Norland, Hafter'le görüştükten sonra Libya'nın güneyinin istikrara kavuşturulması, Libya'nın egemenliğinin korunması ve bölünmelerin aşılmasında oynadığı hayati rol hakkında genel bir konuşma yapmakla yetindi. Trablus Üniversitesi’nde siyaset bilimi profesörü olan Dr. Ahmed el-Atraş'a göre söz konusu ziyaret Moskova'nın nüfuz mücadelesi ve Rusya'nın bölgedeki genişlemesini keşfetme bağlamının ötesine geçemeyebilir.

Diğer yandan Norland’ın Libya'nın güvenlik kurumlarını birleştirme çabalarını ülkenin dört bir yanından Libyalı askeri liderlerle ilişki kurarak desteklemekten bahsetmesi de dikkat çekiyor. El-Atraş Şarku’l Avsat'a yaptığı açıklamada, bu ziyaretin gerçekleri gizlemek için yapıldığını belirtti. El-Atraş’a göre bu ziyaret öncelikle Moskova'yı hedef alıyor ve ülkenin batısından sorumlu İçişleri Bakanı İmad et-Trablusi ile Saddam arasında daha önce yapılan ve tek taraflı bir eylem olan görüşmeye dayanan vizyonları önemsizleştiriyor.

 sc
Rusya Savunma Bakanı Yardımcısı ve Rus hükümetinden üst düzey bir heyetin daha önce Bingazi'ye yaptığı ziyaretten (Şarku’l Avsat)
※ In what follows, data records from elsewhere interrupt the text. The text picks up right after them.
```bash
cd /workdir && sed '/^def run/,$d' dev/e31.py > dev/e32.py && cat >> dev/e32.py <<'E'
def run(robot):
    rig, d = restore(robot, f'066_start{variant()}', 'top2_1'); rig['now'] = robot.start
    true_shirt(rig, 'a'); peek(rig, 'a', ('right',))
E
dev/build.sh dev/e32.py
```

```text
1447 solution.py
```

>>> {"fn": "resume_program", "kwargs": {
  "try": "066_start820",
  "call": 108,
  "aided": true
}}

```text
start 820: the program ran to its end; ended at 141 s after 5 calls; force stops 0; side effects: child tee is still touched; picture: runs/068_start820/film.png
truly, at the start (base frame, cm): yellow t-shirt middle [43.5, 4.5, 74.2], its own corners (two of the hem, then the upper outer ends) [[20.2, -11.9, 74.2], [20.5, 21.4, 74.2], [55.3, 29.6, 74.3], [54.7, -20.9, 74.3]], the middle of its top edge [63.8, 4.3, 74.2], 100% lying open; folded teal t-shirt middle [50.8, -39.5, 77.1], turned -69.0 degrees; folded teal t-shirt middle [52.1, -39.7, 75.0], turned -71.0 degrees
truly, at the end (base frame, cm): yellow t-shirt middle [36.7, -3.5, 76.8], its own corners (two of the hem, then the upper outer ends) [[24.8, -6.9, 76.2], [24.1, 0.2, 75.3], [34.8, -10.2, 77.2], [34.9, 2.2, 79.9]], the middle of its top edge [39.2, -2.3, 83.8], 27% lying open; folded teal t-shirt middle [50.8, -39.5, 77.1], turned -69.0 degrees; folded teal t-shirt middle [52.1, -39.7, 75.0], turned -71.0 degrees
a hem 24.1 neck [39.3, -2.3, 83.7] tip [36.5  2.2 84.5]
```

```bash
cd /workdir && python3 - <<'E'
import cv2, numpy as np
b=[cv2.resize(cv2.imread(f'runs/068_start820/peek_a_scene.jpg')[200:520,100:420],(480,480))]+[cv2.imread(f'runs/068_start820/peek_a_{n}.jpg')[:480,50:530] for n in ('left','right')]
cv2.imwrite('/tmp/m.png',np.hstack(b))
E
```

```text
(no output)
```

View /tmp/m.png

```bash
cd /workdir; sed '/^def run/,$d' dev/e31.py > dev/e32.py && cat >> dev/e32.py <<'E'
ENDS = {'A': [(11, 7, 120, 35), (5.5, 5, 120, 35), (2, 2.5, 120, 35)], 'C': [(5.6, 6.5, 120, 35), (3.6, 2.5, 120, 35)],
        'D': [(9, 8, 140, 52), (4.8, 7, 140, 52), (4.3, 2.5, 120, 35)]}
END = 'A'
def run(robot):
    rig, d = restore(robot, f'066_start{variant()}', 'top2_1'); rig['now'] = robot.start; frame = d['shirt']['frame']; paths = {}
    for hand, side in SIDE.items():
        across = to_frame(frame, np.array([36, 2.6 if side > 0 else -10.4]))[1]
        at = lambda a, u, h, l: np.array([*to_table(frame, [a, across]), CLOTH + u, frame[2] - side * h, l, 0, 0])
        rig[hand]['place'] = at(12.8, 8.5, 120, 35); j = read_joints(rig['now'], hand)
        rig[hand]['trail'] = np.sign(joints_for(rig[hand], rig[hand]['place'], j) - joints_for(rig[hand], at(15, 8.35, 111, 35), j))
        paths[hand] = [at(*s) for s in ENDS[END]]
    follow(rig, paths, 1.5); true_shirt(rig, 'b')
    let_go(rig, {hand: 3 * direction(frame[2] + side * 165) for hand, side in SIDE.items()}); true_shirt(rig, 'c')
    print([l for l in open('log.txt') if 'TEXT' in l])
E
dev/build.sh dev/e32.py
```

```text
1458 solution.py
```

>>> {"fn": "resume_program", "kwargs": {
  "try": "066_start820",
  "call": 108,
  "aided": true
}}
Öte yandan bir grup analist, Çin'in Libya'daki faaliyetlerinin genişlemesine ilişkin ABD'nin güçlü endişelerinden bahsetti. Siyasi analist İzzeddin Akil'e göre güney Libya, Çin İpek Yolu'nun kesilmesinde önemli bir istasyon olabilir ve aynı zamanda Afrika'da Çinlileri rahatsız etmek ve onlara karşı koymak için bir üs olarak kullanılabilir.

Akil, Washington yönetiminin Trablus Büyükelçisi olarak atanması planlanan Amerikalı diplomat Jennifer Gavito'nun brifinginde Çin hakkında söylenenleri esas aldı.

Gavito geçtiğimiz haziran ayında Senato Dış İlişkiler Komitesi önünde yaptığı açıklamada, Çin'le bağlantılı şirketlerin Libya'da bilgi ve iletişim teknolojileri sektöründe gösterdikleri derin başarılar konusunda uyarıda bulundu.

Infra Global Partners Vakfı danışmanı Jonathan Bass, Pekin'in Mareşal Halife Hafter'e verdiği desteğe işaret ederek, Çin'in daha önce eski Libya Başbakanı Fethi Başağa döneminde çok cazip koşullarla ülkenin güneyinde Libya altını çıkarma hakkını elde ettiğini söyledi.

Sahel bölgesinin son iki yılda Fransa'ya sadık bazı yerleşik rejimlerin devrilmesine tanık olması ve Rusya'nın yeni rejimlerin müttefiki olarak bölgeye müdahil olması da dikkat çekiyor.

Norland'ın Sebha'yı ziyaretinden bir gün sonra Rusya'nın Libya Büyükelçisi Aydar Aganin'in Rus askeri kamyonu Ural'ın direksiyonuna geçmesi ve Ural’ın Libya pazarına girişini kutlaması da önemli bir noktaydı.